Als het proces in twee opeenvolgende instanties heeft plaatsgevonden, namelijk een eerste aanleg gevolgd door een procedure in hoger beroep, dan is de laatste van die beslissingen relevant voor de beoordeling of is voldaan aan de vereisten van artikel 4 bis, eerste lid, Kaderbesluit 2002/584/JBZ en artikel 12 OLW, voor zover daartegen geen gewoon rechtsmiddel meer openstaat en daarom de zaak ten gronde definitief is afgedaan.
Nu in het EAB staat vermeld dat het voor tenuitvoerlegging vatbaar vonnis het arrest van het Hof van Beroep Antwerpen van 21 juni 2023 betreft zal de rechtbank uitsluitend de procedure in hoger beroep toetsen aan artikel 12 OLW. De rechtbank heeft hiervoor het volgende in aanmerking genomen.
Het Openbaar Ministerie heeft op 22 augustus 2024 de volgende vragen aan de uitvaardigende justitiële autoriteit voorgelegd:
“1. Zou u mij kunnen informeren over de wijze waarop de dagvaarding voor de zitting in hoger beroep (die heeft geleid tot het arrest van 21 juni 2023) heeft plaatsgevonden?
2. Kunt u bevestigen dat [opgeeïste persoon] tijdens de behandeling van de zaak in hoger beroep werd vertegenwoordigd door zijn gemachtigd advocaat?”
In de e-mail van de Belgische uitvaardigende autoriteit van 28 augustus 2024 is het volgende opgenomen.
“Op de eerste zitting werd [opgeeïste persoon] vertegenwoordigd door Mr. Vermeersch Olivia loco Mr. Carsau Philippe. De raadsman verklaarde vrijwillig te willen verschijnen. Het hof beval echter de persoonlijke verschijning van [opgeeïste persoon] . Deze werd toen gedagvaard op 21/04/2023 per aangetekend schrijven. [opgeeïste persoon] verschijnt echter niet op de zitting, maar wordt vertegenwoordigd door Mr. Carsau.
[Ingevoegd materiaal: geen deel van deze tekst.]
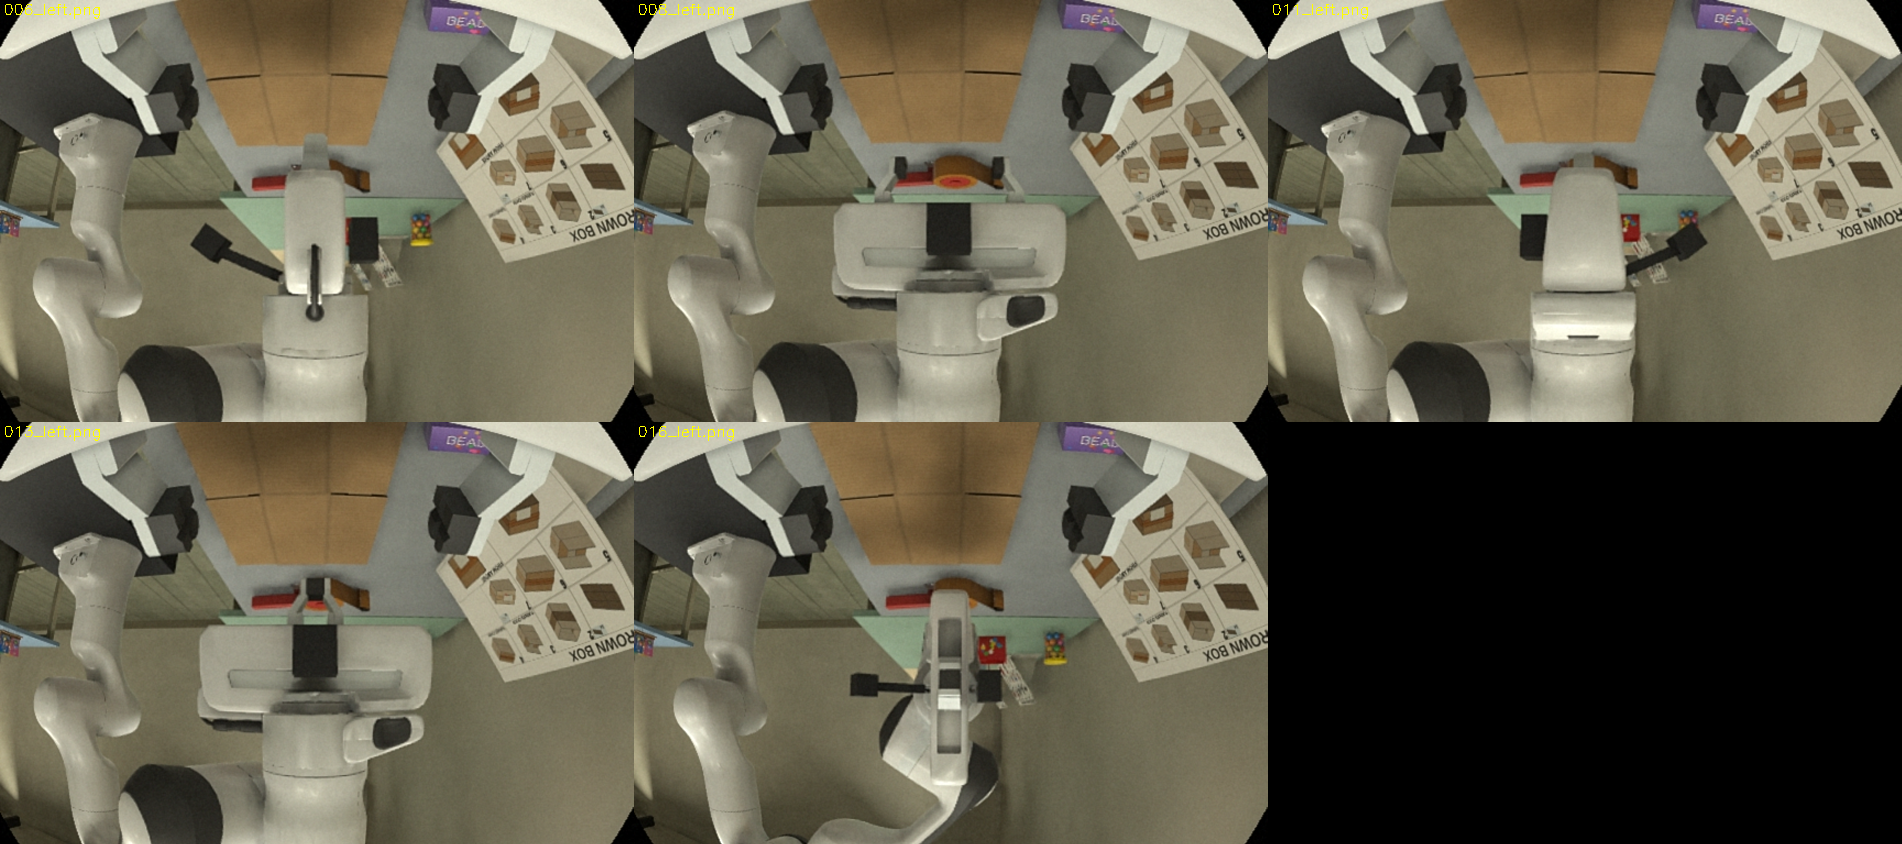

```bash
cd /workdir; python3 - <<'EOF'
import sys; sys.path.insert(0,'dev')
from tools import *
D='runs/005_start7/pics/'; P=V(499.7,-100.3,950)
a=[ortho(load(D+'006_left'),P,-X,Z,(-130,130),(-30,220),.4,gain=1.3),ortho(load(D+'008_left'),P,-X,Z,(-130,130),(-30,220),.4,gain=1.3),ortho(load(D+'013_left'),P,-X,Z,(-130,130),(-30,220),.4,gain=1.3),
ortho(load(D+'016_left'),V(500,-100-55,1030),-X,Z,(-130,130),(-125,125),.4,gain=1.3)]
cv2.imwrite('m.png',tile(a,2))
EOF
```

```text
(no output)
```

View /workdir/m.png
Deze verklaart dat zijn cliënt op dat moment een werkstraf uitvoert en niet persoonlijk aanwezig kan zijn op de terechtzitting en vraagt het hof om hem te mogen vertegenwoordigen. Het hof verklaarde zich hiermee akkoord.”
De rechtbank leidt uit het bovenstaande af dat de opgeëiste persoon niet bij het proces in hoger beroep is verschenen, maar dat een gemachtigd raadsman hem gedurende het proces heeft vertegenwoordigd. Voor zover de raadsvrouw heeft betoogd dat de weigeringsgrond van artikel 12 OLW van toepassing is omdat van een machtiging geen sprake was, volgt de rechtbank haar daarin niet. De rechtbank gaat uit van de juistheid van de verstrekte aanvullende informatie. Bovendien heeft de opgeëiste persoon ter zitting zelf gezegd dat hij indertijd inderdaad een werkstraf in Nederland aan het uitvoeren was. Dit past bij hetgeen in de aanvullende informatie is weergegeven als de door mr. Carsau aan het hof opgegeven reden voor de niet verschijning van de opgeëiste persoon. Dit betekent dat zich de omstandigheid voordoet als bedoeld in artikel 12 onder b OLW.
De weigeringsgrond van artikel 12 OLW is dan ook niet van toepassing.